Dixie was arrested nearby but never charged after the woman was unable to identify her attacker.

He emigrated to Australia in 1993 but was deported in 1999 when he was convicted of exposing himself.

But Dixie, who already had a string of convictions in the UK dating back to 1986, was not placed on the sex offenders register which had been created two years earlier.

He went on to attack more women before killing Sally Anne.

Predator Mark Dixie after his arrest (PA)

Her mother Linda said: “We now know he was arrested at least three times in Australia but he was deported without any warnings being issued by the authorities.

“They didn’t do their job properly and that’s the reason my daughter’s dead.

“He should have been returned with a police escort and documentation that explained why they had suspicions about him but instead they just stuck him on a plane and said see you later.

“He was a known sex attacker when he was deported from Australia but he wasn’t put on any register.

“We could have had his DNA at that time which would have meant he would have been caught before he killed Sally Anne.”

Dixie’s DNA was not on the national database when he murdered Sally-Anne and he was only convicted after it was taken following his arrest for a pub brawl.

The six-foot-three sexual predator, who had a tattoo of a panther on his arm, was jailed for a minimum of 34 years in 2008 for raping and stabbing Sally Anne, 18, seven times. He was aged 37.

Stuart Cundy, who led the probe, said at the time: “I can’t believe Sally Anne’s murder was Dixie’s first because of the way in which it was carried out.”

Sally Anne Bowman was pursuing a modelling career (SWNS.COM)

In 2017 Dixie was given a minimum of 28 years for the two sex attacks in the UK, one in 1987 when he was 16 and the other in 2002 when he fractured a woman’s skull with a chef’s steel.

A Thai student, 19, had been made to strip by a masked knifeman who then repeatedly stabbed her during a 1998 attack in Australia.
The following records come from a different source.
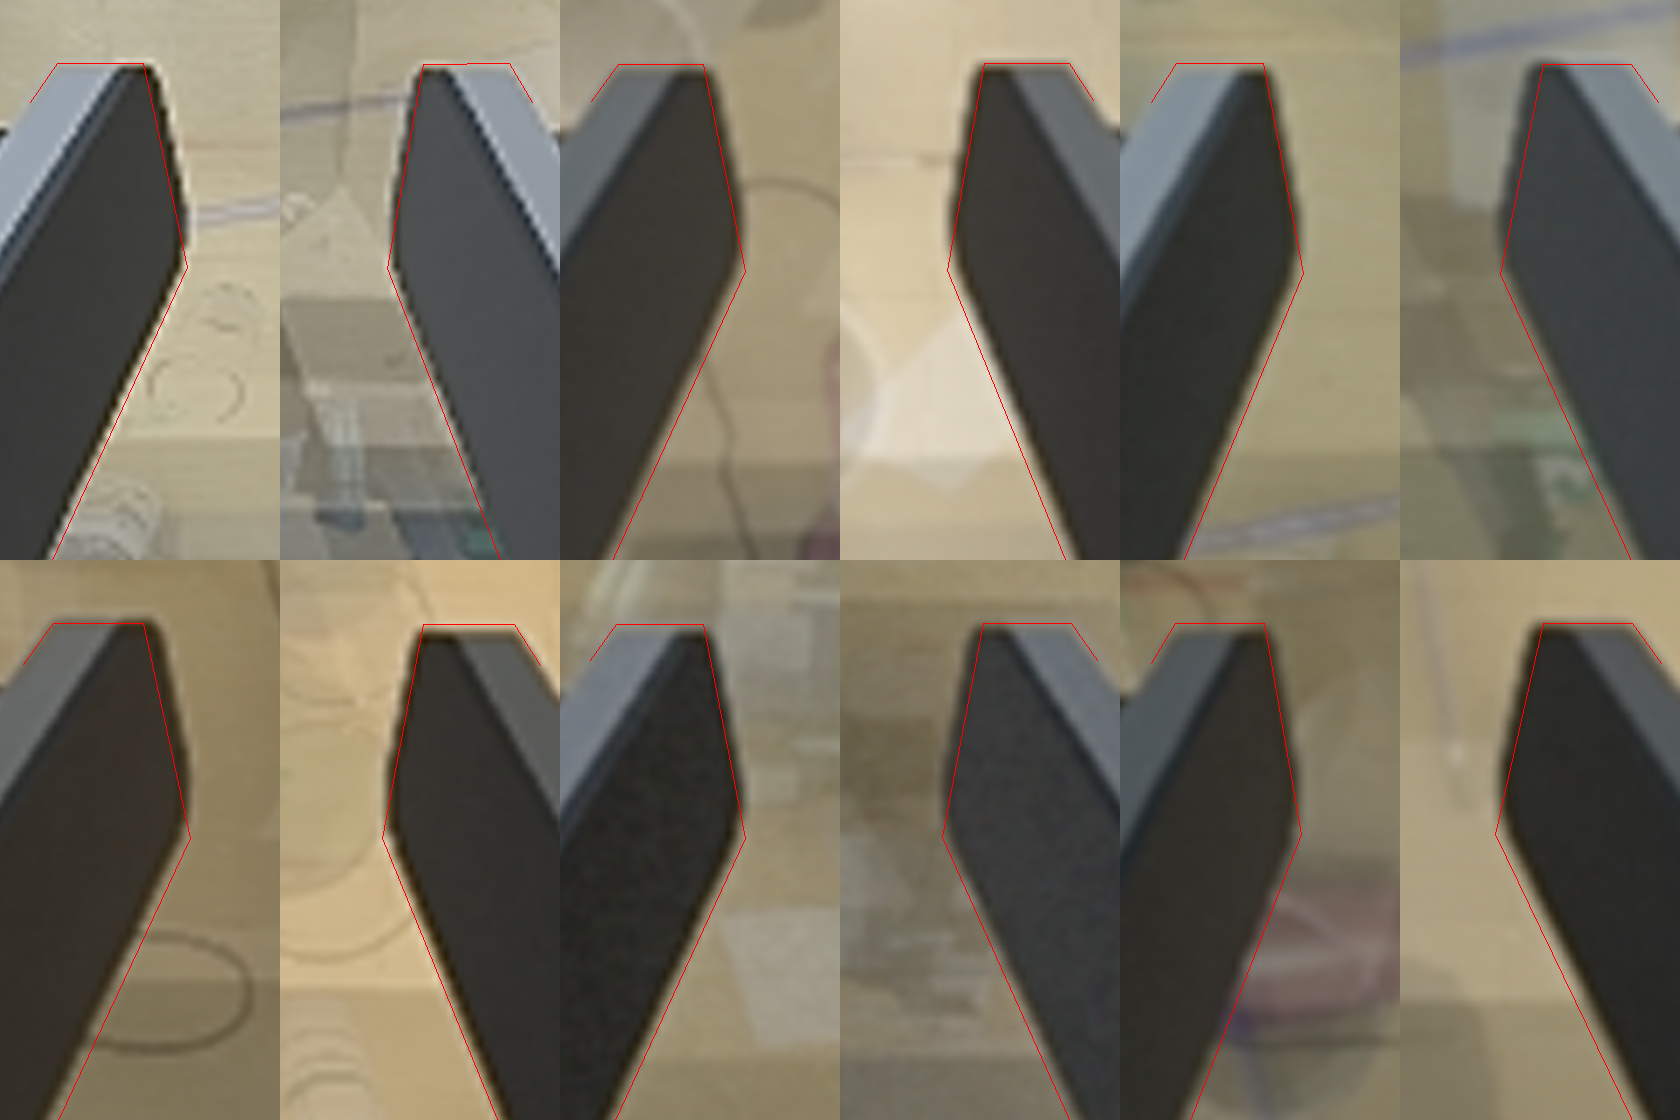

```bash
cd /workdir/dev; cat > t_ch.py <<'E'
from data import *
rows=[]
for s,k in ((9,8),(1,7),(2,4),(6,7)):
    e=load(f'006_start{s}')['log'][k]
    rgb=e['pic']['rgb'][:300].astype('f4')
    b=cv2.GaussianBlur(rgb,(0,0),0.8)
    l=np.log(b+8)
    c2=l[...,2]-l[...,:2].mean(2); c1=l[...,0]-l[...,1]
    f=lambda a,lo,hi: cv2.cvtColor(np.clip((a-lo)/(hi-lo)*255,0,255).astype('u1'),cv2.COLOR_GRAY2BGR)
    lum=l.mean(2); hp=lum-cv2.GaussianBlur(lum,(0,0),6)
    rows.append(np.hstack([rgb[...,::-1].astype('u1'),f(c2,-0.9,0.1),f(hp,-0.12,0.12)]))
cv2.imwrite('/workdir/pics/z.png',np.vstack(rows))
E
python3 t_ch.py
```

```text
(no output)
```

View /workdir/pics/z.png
DNA found at the scene was later matched to Dixie.

Criminologist Dr David Keatley, from Murdoch University, told the West Australian newspaper it was likely Dixie had committed other crimes in the state and called for a review of DNA evidence.

Sally Anne was just 18 when Mark Dixie murdered her (PA)

“If time and resources permit, the police should be setting up a task force to see if he is responsible for other unsolved or unknown crimes,” Dr Keatley said.

“I agree that based on the pattern of evidence and cases that I have looked at it is highly likely that Mark Dixie is responsible for more crimes, almost certainly crimes of a sexual nature.”

Dixie also raped a woman in Spain in 2003, for which Dutch national Romano van der Dussen was wrongly jailed.